Patients with dry eye syndrome form a significant proportion of those treated in everyday ophthalmology practice. Diabetes mellitus is a major risk factor for the development of dry eye syndrome. Changes in tear film homeostasis, chronic inflammation and subsequent corneal nerve fiber pathology play a key role in its progression.
The aim of this study was to describe the status of modern biomarkers of ocular surface damage in patients with type 1 diabetes and asses their utility in early diagnosis of dry eye syndrome.
Material and methods: In total the pilot study included 19 patients with type 1 diabetes (T1D) and 15 patients in the control group. All patients underwent a detailed ocular surface examination, sample collection for matrix metalloproteinase-9 (MMP-9) laboratory analysis and epithelial HLA-DR expression evaluation, and in-vivo corneal confocal microscopy.

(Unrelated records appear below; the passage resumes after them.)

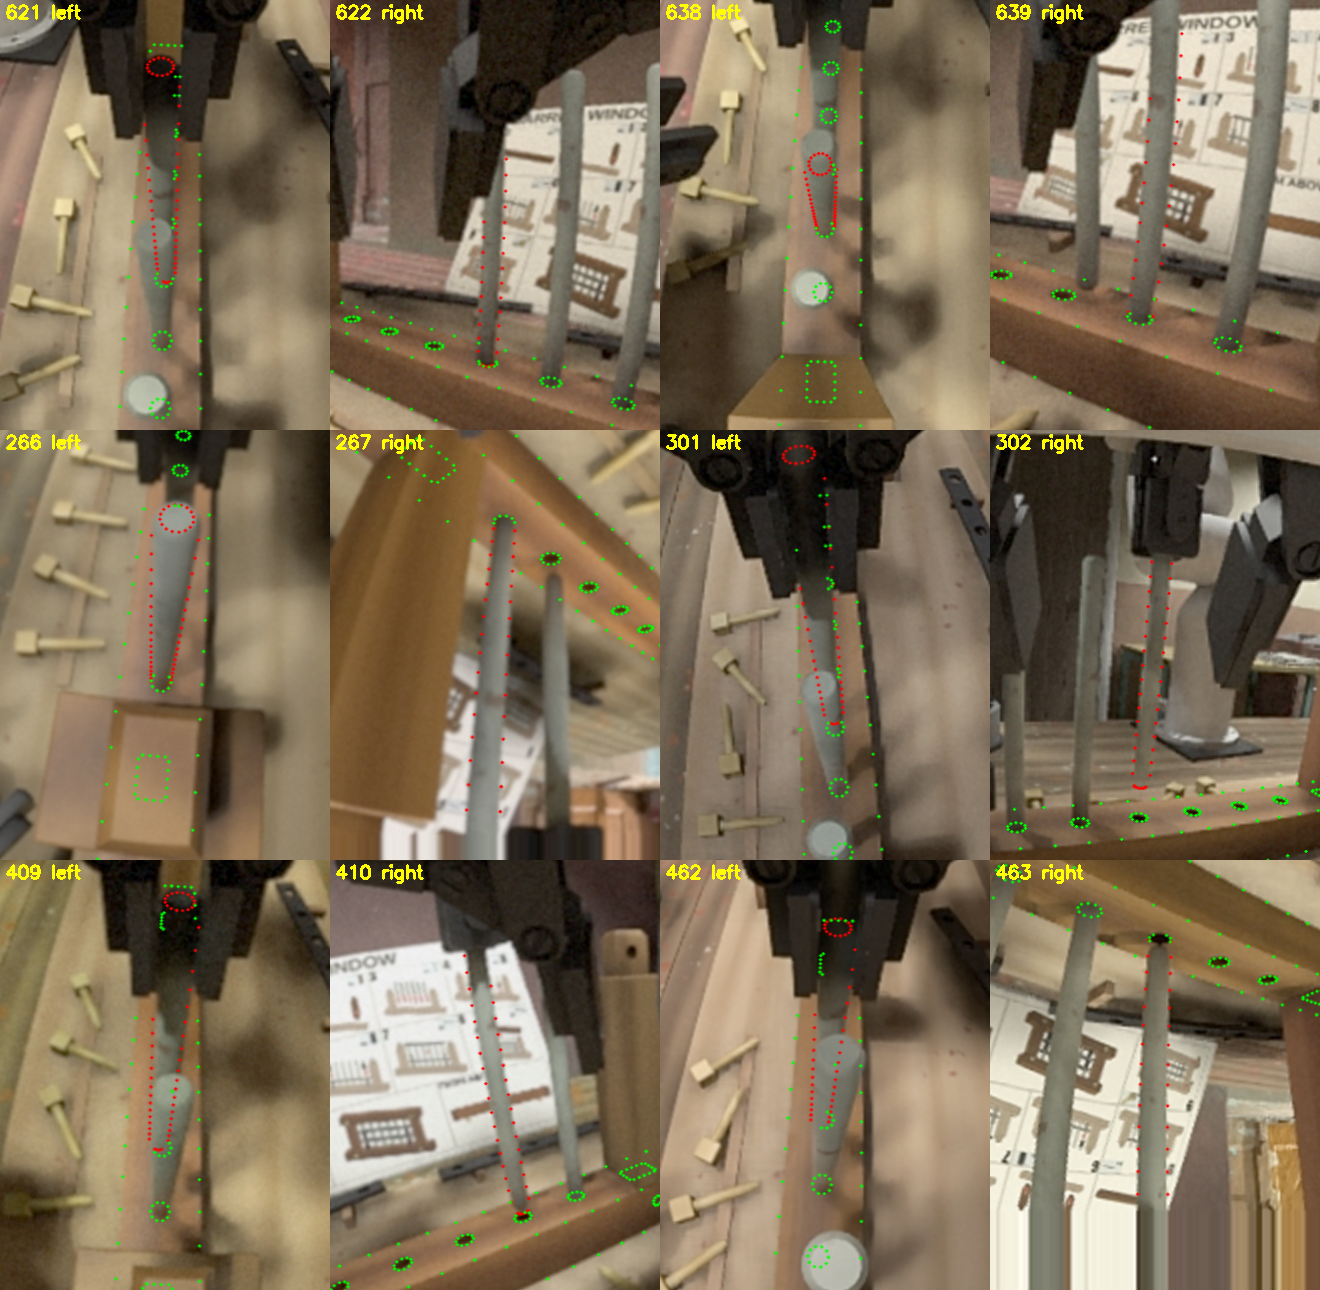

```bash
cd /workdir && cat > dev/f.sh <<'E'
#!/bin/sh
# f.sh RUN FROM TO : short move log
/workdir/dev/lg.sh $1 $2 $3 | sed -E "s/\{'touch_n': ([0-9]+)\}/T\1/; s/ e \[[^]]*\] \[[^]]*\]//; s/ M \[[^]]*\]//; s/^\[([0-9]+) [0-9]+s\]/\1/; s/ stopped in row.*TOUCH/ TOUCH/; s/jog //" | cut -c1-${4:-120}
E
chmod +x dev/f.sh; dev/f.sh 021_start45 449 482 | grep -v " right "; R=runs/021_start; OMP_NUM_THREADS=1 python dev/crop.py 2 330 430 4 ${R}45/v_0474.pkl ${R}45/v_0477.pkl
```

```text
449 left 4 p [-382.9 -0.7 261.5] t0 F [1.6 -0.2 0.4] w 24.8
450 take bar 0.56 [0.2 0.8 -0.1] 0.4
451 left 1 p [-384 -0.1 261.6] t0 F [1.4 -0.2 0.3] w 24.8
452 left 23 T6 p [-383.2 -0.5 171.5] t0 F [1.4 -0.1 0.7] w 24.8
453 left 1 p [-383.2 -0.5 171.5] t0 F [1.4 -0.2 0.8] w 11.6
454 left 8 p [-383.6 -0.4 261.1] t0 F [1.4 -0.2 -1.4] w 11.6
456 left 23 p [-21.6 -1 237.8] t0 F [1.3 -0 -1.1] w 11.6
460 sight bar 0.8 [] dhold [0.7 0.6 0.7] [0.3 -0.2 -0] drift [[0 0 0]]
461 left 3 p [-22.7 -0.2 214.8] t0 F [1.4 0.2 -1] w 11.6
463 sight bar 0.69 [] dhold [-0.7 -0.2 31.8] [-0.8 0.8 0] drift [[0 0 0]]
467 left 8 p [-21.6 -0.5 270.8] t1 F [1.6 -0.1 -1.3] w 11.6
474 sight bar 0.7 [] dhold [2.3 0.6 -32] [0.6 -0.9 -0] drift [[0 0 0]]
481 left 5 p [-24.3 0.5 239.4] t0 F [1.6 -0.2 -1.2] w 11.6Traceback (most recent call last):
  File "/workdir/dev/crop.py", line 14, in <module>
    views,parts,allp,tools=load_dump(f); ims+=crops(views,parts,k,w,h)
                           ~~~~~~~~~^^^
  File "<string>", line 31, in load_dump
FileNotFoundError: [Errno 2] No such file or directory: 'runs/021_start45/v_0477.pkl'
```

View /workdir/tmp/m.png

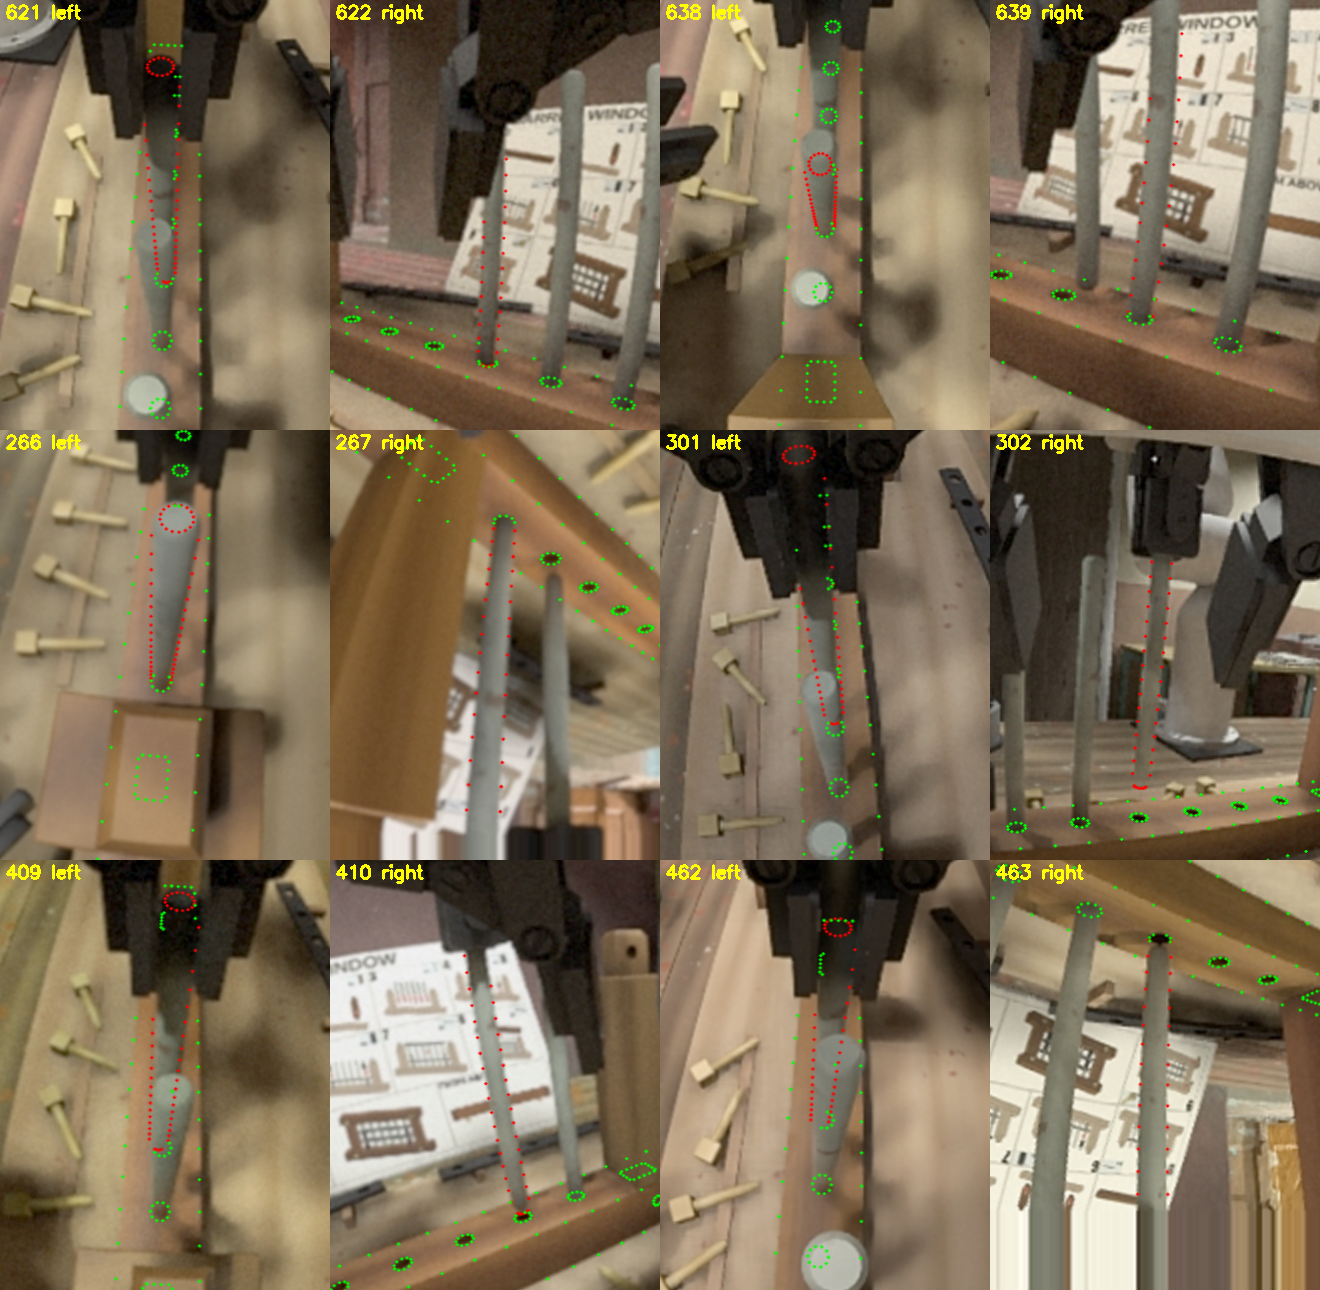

Results: T1D patients showed statistically significantly reduced corneal nerve fiber length (p = 0.0482). The differences between the groups in terms of osmolarity, corneal sensitivity, Oxford score, tear break-up time and MMP-9 level were not statistically significant (p = 0.8272, p = 0.6029, p = 0.3507, p = 0.7561 and p = 0.0826 respectively). HLA-DR expression was examined in 10 T1D patients and 8 patients in the control group. Both groups showed minimal or no expression (p > 0.9999).
Conclusion: The previously published literature supports our finding of corneal nerve fiber length reduction in T1D patients compared to controls. However, we did not find any significant changes in standard or modern ocular surface markers (MMP-9 levels, HLA-DR expression) measured in patients with dry eye syndrome.